Potency comparisons between DEXTROSE 10% AND SODIUM CHLORIDE 0.11% IN PLASTIC CONTAINER and AMINOPHYLLINE IN SODIUM CHLORIDE 0.45% IN PLASTIC CONTAINER depend on the specific clinical indication. These are both Electrolyte agents and are not directly interchangeable by dose. A physician or clinical pharmacist should guide any therapeutic switching decisions.
The standard adult dose of DEXTROSE 10% AND SODIUM CHLORIDE 0.11% IN PLASTIC CONTAINER is: Intravenous infusion; dose depends on fluid and caloric needs, typically 100-200 m L/hour for maintenance in adults. Maximum infusion rate: 0.5 g/kg/hour dextrose.. The standard adult dose of AMINOPHYLLINE IN SODIUM CHLORIDE 0.45% IN PLASTIC CONTAINER is: Loading dose: 5-6 mg/kg IV over 20-30 minutes (if not on theophylline). Maintenance: 0.5-0.7 mg/kg/h IV continuous infusion.. Dosing should always be individualized based on indication, renal and hepatic function, age, and other patient factors.

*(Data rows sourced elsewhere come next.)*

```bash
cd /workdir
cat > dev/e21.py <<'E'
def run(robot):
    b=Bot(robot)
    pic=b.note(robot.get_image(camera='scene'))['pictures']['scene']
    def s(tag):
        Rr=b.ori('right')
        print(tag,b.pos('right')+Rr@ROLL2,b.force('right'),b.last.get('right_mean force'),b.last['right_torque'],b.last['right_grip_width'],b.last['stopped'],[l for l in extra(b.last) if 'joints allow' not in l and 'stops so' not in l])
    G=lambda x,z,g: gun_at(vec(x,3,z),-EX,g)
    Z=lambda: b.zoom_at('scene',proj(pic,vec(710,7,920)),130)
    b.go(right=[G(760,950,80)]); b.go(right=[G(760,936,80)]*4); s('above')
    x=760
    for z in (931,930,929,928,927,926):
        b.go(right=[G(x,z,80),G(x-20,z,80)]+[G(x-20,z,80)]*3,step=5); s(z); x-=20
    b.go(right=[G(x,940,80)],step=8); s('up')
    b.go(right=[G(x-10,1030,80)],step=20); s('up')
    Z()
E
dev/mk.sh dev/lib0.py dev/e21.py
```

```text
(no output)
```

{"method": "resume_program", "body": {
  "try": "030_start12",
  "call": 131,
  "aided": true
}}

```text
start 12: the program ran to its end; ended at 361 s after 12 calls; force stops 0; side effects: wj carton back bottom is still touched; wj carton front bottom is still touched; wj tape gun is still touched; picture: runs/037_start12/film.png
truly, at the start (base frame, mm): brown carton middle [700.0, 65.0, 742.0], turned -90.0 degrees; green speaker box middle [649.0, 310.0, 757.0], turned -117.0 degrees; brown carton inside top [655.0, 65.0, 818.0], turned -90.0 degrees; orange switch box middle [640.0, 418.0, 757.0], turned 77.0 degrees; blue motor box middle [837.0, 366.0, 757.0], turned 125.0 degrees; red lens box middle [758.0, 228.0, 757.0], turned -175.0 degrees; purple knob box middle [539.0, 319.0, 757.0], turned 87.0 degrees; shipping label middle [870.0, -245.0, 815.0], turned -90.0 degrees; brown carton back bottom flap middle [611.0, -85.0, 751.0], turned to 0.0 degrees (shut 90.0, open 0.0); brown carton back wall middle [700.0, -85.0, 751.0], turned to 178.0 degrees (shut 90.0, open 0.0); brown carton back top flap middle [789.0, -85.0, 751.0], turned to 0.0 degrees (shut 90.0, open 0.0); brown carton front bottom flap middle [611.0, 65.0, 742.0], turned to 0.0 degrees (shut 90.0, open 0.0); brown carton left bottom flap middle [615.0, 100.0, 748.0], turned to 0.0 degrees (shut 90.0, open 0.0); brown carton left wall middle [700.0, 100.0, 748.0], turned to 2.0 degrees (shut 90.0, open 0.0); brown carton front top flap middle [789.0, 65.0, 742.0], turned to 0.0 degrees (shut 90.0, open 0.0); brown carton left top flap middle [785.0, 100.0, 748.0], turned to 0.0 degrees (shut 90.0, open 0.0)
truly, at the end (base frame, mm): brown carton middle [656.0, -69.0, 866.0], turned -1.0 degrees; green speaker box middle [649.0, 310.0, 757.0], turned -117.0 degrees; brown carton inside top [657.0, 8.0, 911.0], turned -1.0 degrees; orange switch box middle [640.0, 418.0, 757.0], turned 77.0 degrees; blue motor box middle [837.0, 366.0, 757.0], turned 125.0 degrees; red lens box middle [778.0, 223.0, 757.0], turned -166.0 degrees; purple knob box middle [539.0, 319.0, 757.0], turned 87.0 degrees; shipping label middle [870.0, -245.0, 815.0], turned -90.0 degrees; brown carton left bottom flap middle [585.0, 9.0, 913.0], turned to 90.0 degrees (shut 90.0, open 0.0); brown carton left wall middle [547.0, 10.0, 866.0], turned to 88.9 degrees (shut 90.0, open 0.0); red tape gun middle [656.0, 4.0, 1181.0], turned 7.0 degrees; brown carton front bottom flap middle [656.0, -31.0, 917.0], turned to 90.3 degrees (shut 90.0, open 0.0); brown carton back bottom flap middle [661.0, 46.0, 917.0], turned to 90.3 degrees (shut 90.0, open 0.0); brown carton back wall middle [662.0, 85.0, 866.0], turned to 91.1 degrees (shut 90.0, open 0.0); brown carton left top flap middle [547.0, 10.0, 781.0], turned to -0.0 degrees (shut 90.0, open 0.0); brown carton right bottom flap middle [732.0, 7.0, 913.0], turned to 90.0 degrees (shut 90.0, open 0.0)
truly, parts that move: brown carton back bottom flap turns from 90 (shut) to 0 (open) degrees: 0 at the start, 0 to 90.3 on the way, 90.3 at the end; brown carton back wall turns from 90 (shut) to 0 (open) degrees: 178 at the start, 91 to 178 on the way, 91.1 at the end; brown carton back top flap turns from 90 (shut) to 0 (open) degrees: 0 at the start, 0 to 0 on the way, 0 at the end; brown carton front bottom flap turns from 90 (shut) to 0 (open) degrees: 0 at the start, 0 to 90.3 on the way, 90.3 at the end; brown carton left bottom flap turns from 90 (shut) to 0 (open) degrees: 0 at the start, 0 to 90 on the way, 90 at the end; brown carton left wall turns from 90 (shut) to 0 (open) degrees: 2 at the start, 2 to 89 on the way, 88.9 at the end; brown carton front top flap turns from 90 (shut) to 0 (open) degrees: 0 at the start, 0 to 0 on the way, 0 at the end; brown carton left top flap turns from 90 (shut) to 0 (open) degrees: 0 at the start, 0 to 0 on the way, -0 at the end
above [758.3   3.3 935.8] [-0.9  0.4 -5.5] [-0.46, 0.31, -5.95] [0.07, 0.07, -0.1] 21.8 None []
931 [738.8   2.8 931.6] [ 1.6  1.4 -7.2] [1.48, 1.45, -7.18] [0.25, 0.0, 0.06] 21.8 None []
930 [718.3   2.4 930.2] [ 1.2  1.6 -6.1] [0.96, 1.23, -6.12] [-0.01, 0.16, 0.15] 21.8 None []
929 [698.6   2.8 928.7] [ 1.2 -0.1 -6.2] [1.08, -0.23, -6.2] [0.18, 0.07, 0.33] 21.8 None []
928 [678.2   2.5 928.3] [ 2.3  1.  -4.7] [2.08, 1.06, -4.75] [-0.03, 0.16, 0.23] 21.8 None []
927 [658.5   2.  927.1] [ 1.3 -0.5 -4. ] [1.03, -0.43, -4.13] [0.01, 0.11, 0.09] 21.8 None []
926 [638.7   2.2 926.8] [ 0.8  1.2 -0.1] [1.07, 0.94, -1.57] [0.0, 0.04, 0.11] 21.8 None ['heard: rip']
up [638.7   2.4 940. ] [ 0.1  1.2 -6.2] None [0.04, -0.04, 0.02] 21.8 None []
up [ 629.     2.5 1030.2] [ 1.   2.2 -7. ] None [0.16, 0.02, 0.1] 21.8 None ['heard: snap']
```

A moderate-severity drug interaction has been identified when combining DEXTROSE 10% AND SODIUM CHLORIDE 0.11% IN PLASTIC CONTAINER and AMINOPHYLLINE IN SODIUM CHLORIDE 0.45% IN PLASTIC CONTAINER. The risk or severity of adverse effects can be increased when Sodium chloride is combined with Tolvaptan. Consult your prescriber before combining these medications.
The maternal-fetal safety profiles differ. DEXTROSE 10% AND SODIUM CHLORIDE 0.11% IN PLASTIC CONTAINER is classified as Category A/B. No known teratogenic risk. Dextrose and sodium chloride are physiologic components; hyperglycemia from high dextrose doses may be associated with fetal macrosomia and neonatal hypo. AMINOPHYLLINE IN SODIUM CHLORIDE 0.45% IN PLASTIC CONTAINER is classified as Category A/B. Pregnancy Category C. First trimester: Limited human data; animal studies show no teratogenicity but some developmental delays at high doses. Second and third trimesters: Use only . Always consult a maternal-fetal medicine specialist before taking either drug during pregnancy or lactation.